Germany's top appeals court has told a Berlin museum that it must return thousands of rare historical posters to a Florida man. The collection was stolen from his father, a Berlin dentist, who fled during the Nazi era.
The German Historical Museum in Berlin has been told by Germany's top appeals court to return to rare posters to a Florida man that were stolen from father by the Nazis in 1938.
Peter Sachs, the Florida-based son of the late Berlin dentist and prolific collector Hans Sachs had sought since 2005 for the return of the collection of advertisements and political posters from the museum where they ended up during the communist era in former-East Germany.
Estimates of the collection's value range between 4.5 and 16 million euros ($6 to $21 million).
The Federal Court of Justice in Karlsruhe on Friday overruled a lower Berlin court which had asserted in 2010 that the potential inheritor's claim was void because a statutory deadline had expired.
However, not to return the posters "would perpetuate Nazi injustice," the top court judges concluded in their judgment.
Son feels vindicated
Sachs told the newswire Associated Press that he was deeply touched. "It feels like vindication for my father, a final recognition of the life he lost and never got back," he said.
Hans Sachs, born in 1881, began collecting while at high school. His collection included items dating back to the Weimar period and earlier, to the Bismarck era of the 19th Century.
They span the phase from Expressionism to Art Deco, with works from artists including Henry van de Velde, Käthe Kollwitz and Otto Dix.
In 1938 the collection comprising 12,500 items was seized on orders of Nazi Propaganda Minister Joseph Goebbels. Hans Sachs, who was Jewish, was arrested during the Night of Broken Glass, or Kristallnacht, and held briefly. Upon his release days later, he and his family fled to the United States, leaving the posters in the care of the banker, Richard Lenz.

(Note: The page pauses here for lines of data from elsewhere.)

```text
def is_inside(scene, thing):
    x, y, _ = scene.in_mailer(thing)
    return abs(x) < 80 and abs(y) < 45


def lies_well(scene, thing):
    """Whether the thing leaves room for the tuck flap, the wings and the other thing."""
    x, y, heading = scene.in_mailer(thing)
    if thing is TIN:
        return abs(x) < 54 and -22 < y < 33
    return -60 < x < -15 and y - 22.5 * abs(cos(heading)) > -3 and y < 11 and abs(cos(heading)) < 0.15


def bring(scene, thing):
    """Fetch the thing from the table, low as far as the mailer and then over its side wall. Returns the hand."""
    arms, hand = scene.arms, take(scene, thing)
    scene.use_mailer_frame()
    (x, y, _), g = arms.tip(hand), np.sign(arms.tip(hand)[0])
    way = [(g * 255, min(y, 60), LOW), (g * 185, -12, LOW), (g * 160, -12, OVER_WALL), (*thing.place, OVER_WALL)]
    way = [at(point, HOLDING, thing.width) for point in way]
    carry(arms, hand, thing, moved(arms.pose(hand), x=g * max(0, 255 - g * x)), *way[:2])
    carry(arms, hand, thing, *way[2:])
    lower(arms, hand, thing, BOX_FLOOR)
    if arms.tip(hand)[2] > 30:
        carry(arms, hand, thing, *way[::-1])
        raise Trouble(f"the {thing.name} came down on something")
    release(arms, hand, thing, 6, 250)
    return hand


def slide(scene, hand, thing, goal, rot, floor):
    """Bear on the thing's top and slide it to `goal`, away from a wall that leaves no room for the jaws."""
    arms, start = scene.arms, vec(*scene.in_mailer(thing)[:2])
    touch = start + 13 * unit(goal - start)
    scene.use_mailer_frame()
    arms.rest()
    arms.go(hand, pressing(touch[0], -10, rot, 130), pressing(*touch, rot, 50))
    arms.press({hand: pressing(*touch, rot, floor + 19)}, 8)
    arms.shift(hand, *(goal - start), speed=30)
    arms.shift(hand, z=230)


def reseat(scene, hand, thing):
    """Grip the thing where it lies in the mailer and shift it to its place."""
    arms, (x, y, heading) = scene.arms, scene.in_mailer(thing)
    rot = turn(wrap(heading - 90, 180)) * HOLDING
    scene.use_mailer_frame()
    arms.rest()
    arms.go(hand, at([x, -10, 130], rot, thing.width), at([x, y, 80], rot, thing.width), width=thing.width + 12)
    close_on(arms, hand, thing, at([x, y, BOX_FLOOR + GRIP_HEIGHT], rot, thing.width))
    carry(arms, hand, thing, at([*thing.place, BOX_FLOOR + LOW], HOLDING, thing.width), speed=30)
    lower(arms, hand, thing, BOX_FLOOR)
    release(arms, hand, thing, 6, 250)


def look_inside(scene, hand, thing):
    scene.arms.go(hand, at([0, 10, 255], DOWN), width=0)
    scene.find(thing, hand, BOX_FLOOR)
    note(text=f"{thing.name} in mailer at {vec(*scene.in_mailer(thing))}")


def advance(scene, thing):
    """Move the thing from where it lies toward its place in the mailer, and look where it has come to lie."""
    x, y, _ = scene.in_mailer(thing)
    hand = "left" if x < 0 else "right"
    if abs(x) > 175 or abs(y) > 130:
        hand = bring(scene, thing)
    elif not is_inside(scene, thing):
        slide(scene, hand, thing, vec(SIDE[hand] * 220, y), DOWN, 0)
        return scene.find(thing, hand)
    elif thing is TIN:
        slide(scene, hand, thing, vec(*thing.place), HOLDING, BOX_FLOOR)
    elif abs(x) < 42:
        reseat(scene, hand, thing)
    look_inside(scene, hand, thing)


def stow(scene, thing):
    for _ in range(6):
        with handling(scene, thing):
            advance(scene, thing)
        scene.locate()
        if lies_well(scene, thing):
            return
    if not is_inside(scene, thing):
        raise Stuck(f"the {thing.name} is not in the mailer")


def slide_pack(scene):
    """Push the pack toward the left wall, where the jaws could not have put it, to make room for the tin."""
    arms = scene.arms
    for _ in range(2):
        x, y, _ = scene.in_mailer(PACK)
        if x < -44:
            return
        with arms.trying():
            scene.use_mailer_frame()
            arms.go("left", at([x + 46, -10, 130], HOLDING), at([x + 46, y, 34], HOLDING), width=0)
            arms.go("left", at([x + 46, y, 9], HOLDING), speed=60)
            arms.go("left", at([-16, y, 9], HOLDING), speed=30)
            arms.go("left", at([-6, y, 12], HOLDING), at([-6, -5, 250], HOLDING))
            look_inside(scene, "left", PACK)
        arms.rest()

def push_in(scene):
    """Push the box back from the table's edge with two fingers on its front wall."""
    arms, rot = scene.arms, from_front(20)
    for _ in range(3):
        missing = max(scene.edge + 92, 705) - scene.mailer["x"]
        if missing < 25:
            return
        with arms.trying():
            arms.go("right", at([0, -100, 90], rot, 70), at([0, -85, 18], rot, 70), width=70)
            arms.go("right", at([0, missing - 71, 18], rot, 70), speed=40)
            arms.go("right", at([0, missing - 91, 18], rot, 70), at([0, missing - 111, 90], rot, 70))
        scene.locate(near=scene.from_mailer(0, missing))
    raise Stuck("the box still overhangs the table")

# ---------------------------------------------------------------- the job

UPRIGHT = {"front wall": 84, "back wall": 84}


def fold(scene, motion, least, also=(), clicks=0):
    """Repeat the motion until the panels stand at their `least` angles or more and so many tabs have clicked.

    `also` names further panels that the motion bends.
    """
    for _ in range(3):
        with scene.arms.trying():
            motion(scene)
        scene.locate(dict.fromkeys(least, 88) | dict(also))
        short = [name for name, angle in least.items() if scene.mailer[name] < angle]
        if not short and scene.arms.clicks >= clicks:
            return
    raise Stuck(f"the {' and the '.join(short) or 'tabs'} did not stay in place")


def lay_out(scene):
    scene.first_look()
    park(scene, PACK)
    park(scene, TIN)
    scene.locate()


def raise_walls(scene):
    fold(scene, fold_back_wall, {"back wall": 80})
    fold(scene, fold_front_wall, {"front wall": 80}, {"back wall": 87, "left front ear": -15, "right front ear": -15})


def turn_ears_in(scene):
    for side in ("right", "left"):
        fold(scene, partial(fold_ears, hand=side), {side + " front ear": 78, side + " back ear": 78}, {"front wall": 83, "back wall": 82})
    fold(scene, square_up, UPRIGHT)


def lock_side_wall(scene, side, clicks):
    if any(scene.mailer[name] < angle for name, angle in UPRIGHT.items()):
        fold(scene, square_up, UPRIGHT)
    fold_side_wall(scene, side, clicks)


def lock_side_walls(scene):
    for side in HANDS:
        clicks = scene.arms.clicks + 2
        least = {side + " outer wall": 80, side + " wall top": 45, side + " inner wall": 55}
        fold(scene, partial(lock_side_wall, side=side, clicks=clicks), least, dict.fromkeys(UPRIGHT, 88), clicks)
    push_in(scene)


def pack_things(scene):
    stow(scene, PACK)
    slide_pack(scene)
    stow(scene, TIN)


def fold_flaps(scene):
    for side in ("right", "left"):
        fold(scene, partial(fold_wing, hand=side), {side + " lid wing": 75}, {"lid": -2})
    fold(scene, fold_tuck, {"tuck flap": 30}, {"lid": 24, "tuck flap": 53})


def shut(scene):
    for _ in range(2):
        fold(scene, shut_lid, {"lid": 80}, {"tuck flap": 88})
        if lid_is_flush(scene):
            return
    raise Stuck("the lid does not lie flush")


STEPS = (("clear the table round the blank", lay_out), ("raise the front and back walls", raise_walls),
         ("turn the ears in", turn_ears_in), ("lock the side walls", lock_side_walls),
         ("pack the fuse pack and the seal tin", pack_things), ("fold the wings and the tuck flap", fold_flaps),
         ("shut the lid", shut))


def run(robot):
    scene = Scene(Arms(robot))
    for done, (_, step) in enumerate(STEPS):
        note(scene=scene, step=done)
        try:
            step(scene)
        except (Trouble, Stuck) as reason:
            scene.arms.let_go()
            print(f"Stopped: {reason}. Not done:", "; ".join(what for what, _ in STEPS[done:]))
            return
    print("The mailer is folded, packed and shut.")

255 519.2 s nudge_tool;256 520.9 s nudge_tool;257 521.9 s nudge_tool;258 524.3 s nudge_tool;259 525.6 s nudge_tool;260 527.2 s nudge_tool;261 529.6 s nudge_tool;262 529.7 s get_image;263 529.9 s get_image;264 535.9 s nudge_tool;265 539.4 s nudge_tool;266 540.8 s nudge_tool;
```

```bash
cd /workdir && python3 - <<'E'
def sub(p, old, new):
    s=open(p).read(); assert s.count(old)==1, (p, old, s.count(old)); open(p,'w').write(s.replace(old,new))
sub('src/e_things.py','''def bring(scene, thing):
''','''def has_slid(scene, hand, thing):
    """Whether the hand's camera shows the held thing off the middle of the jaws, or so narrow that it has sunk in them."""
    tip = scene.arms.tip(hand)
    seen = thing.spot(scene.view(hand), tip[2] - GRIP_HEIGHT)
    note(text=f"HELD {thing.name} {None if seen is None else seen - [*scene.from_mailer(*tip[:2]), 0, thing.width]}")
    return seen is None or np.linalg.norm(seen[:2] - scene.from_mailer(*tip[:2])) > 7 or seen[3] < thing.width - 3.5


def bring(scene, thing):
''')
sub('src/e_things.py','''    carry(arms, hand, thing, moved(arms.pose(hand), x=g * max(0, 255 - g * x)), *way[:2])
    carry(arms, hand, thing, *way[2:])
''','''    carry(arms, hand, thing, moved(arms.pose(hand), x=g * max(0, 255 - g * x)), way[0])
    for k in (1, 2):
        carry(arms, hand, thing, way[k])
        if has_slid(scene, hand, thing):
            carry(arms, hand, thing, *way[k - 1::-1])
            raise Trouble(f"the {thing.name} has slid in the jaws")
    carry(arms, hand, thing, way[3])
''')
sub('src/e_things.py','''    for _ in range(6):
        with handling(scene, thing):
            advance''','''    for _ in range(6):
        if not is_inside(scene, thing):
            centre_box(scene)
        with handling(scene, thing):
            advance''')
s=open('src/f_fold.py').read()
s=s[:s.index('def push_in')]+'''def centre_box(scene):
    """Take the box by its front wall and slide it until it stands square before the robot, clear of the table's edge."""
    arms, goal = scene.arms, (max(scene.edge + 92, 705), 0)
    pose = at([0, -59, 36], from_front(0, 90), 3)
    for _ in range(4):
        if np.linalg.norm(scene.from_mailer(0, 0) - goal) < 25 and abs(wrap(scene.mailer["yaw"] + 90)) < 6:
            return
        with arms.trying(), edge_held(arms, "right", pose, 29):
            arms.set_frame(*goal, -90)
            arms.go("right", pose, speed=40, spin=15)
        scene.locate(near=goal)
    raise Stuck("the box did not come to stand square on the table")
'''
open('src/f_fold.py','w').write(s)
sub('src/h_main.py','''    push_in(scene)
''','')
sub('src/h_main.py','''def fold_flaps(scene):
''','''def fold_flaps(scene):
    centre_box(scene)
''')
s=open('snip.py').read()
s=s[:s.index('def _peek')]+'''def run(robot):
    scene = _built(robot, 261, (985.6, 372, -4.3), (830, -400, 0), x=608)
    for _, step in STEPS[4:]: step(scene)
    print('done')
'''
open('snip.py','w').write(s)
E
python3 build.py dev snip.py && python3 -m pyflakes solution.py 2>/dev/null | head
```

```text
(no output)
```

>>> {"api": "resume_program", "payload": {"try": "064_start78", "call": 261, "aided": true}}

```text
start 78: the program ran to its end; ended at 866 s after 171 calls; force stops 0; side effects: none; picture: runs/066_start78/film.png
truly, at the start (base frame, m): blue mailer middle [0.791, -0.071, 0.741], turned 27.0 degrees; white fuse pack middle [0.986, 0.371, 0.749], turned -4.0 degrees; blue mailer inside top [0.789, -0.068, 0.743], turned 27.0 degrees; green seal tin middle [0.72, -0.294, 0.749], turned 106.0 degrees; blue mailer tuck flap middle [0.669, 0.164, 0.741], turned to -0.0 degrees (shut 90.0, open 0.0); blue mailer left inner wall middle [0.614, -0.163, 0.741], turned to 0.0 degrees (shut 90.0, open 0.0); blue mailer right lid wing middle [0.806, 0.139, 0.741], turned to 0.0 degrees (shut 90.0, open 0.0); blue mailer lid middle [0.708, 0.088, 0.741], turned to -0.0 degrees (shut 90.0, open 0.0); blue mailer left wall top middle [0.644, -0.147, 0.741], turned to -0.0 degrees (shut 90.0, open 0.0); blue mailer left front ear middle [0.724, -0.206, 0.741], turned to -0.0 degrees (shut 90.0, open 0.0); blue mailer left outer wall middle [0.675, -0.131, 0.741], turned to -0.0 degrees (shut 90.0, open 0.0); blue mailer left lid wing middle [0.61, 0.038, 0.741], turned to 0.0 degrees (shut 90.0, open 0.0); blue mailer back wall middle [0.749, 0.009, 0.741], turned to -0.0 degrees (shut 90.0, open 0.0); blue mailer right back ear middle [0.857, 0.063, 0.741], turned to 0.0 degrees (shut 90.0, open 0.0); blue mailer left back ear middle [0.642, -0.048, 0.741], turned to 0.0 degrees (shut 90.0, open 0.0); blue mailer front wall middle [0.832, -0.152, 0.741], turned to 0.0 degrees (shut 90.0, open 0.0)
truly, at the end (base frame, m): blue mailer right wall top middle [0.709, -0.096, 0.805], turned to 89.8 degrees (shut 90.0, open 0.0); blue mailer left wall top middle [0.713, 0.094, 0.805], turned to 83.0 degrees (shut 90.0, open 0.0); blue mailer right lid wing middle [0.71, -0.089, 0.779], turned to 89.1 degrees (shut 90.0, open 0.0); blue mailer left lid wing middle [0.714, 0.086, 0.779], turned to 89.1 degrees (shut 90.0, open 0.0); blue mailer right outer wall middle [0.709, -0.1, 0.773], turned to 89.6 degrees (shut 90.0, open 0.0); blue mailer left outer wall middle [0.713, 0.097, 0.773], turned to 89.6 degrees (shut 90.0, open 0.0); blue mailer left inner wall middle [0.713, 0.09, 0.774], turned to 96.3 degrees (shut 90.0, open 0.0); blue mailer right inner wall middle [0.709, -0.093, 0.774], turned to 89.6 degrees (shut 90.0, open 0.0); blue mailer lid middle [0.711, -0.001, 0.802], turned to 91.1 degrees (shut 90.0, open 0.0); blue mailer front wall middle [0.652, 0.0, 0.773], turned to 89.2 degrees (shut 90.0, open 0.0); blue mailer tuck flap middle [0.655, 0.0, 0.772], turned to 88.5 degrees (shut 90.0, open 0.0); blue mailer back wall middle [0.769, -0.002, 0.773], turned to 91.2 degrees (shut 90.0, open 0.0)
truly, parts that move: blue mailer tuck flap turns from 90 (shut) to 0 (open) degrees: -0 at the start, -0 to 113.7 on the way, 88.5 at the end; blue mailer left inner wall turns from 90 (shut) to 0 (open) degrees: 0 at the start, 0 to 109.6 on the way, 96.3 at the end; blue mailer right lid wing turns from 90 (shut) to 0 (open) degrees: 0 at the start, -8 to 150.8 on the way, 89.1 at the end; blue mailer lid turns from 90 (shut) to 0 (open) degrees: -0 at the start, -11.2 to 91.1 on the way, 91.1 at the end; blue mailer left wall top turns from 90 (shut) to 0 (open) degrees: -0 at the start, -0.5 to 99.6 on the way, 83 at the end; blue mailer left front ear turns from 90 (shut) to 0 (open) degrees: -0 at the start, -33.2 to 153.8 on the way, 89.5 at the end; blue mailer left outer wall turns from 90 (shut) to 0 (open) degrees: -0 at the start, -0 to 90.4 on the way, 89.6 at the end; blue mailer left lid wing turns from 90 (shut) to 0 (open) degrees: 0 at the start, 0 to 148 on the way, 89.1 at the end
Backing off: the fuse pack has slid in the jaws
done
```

The Karlsruhe court found that the Hans Sachs collection was never sold, a finding which therefore worked in favor of Sachs' descendents.
Berlin's renovated German Historical Museum
Posters vanished during WWII
In 1961, assuming his collection had vanished during the turmoil of World War II and the Cold War, Hans Sachs accepted monetary compensation, only to learn years later that some items had in fact survived in an eastern Berlin cellar.
He wrote to communist authorities, who ran the then-East Berlin Museum seeking the posters. He died in 1974 without seeing them again.
After Berlin Wall's fall in 1989, the posters became part of the repository at what became the German Historical Museum in reunified Germany. His son, Peter Sachs, said he first became aware of the posters' survival in 2005.
Peter Sachs' attorney in Germany, Matthias Druba, said his client would seek a new home for the collection "where they can really be seen and not hidden away."
"Peter is the owner, and the owner has the right to decide where the things that belong to him should be."
The German Historical Museum's trust said on Friday it would accept the Karlsruhe judgment and consult with Peter Sachs on how to proceed. A spokesman for Germany's Commissioner for Culture and the Media, Bernd Neumann said the case was complicated and his office would await the court's written judgment.